Теперь уже Орелия почувствовала облегчение, увидев, что карета подъехала к ступеням входа.
— Поговорим об этом в другой раз, — сказала она тетке.
— Мы вас заждались. — Федра мягко упрекнула Тео.
— Извините, были кое-какие неполадки с упряжью, — тихо ответил Тео.
Федра оперлась на его руку и села в карсту. Потом он подал руку Орелии, рука была мягкая и влажная, он не поднимал глаз на молодую женщину. «Действительно, — подумала она, — он очень уж робкий и нервный».
По пути на Прери-авеню Федра разговаривала с Тео о раскопках города в Вейи и культуре этрусков. Орелия присоединилась к беседе, отгоняя неприятные мысли о завтрашней встрече с Лайэмом. Сегодняшняя встреча была случайной, завтрашняя — неизбежной. Три дня, пока он работал в Дубовом парке, Орелия чувствовала себя на работе прекрасно. Но завтра он пошлет в Дубовый парк своего помощника, а сам весь день будет в офисе.
* * *
В полночь на Саус Мичиган-авеню было спокойно и тихо. Бесшумно катились хорошо смазанные колеса, цокали лошадиные копыта. Тянулись ряды молчаливых домов с темными окнами.

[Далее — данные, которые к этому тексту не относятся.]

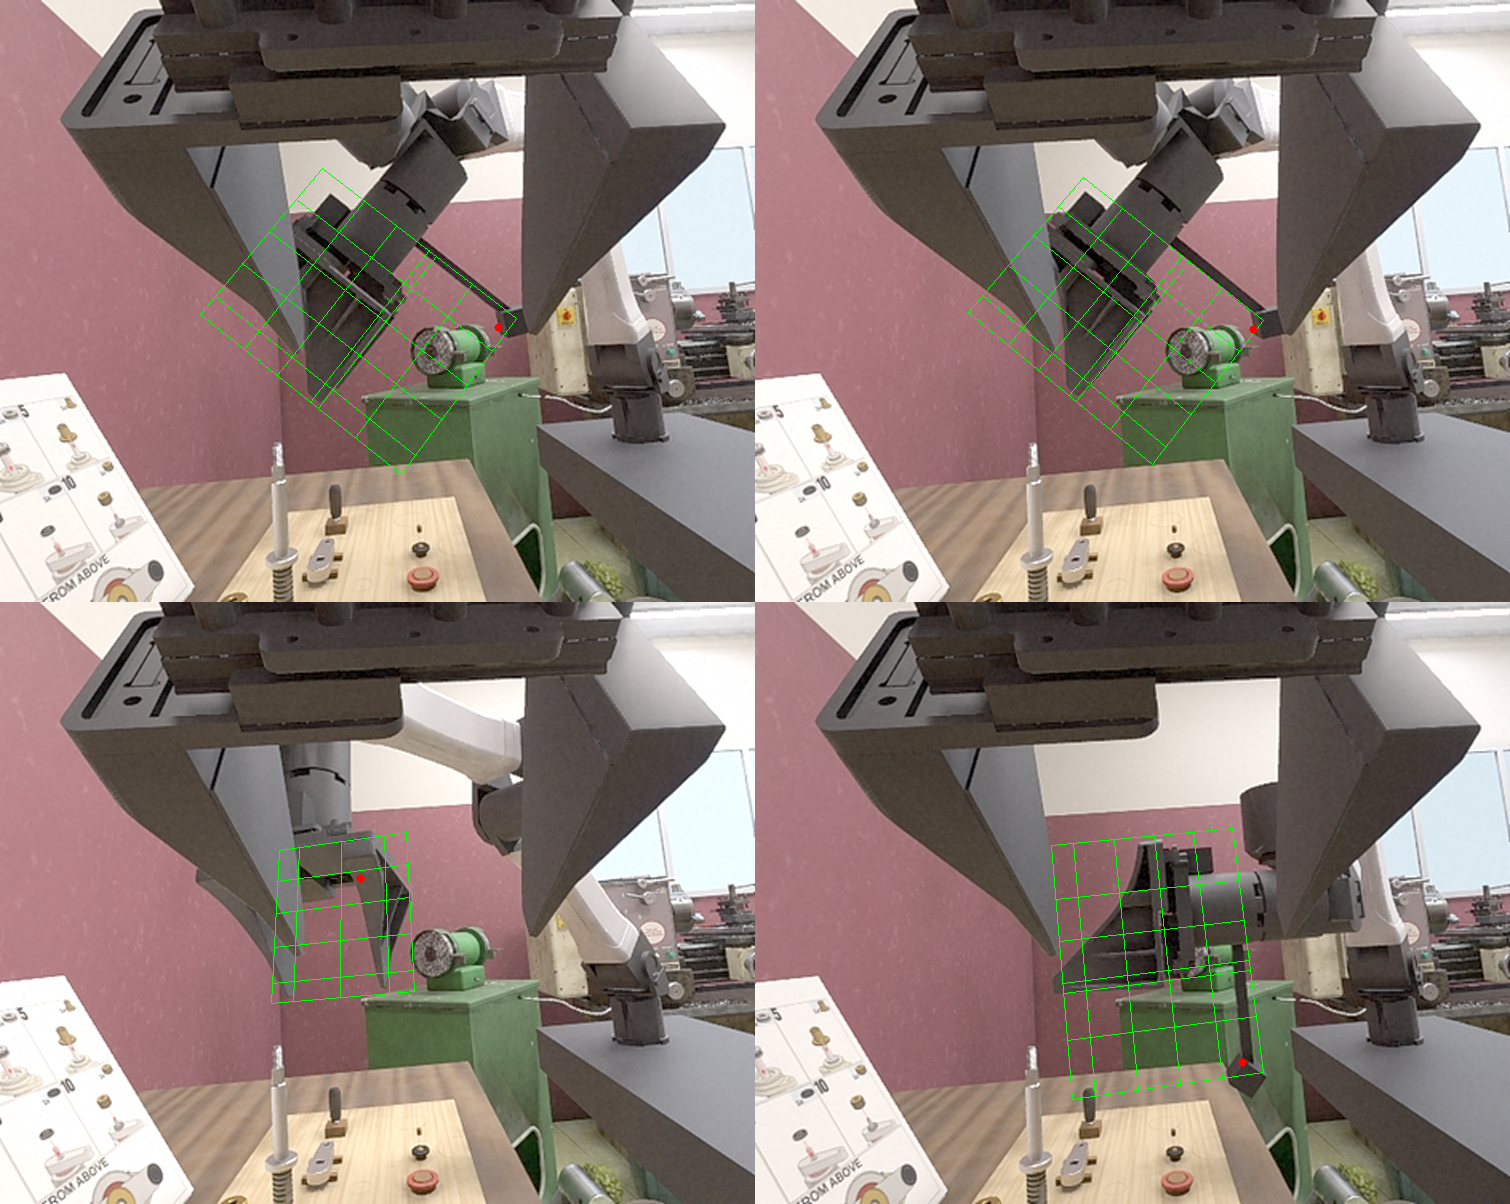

Но он как будто видел сквозь тьму. Все его чувства были напряжены, обострены, беспокойны. Сон бежал от него, он вышел в ночь, чтобы бродить, красться.
Остановившись под шелестящими листьями клена, он смотрел на верхний ряд окон трехэтажного особняка; за одним из них, в комнате для слуг, спала, прижавшись щекой к подушке, эта лакомая девочка, сиротка-итальяночка. Она рассказала ему, что у нее нет родных. Искать ее никто не будет. Он представил себе ее тихий сон — легко-легко шевелятся ноздри и губы. Такой глубокий сон похож на смерть.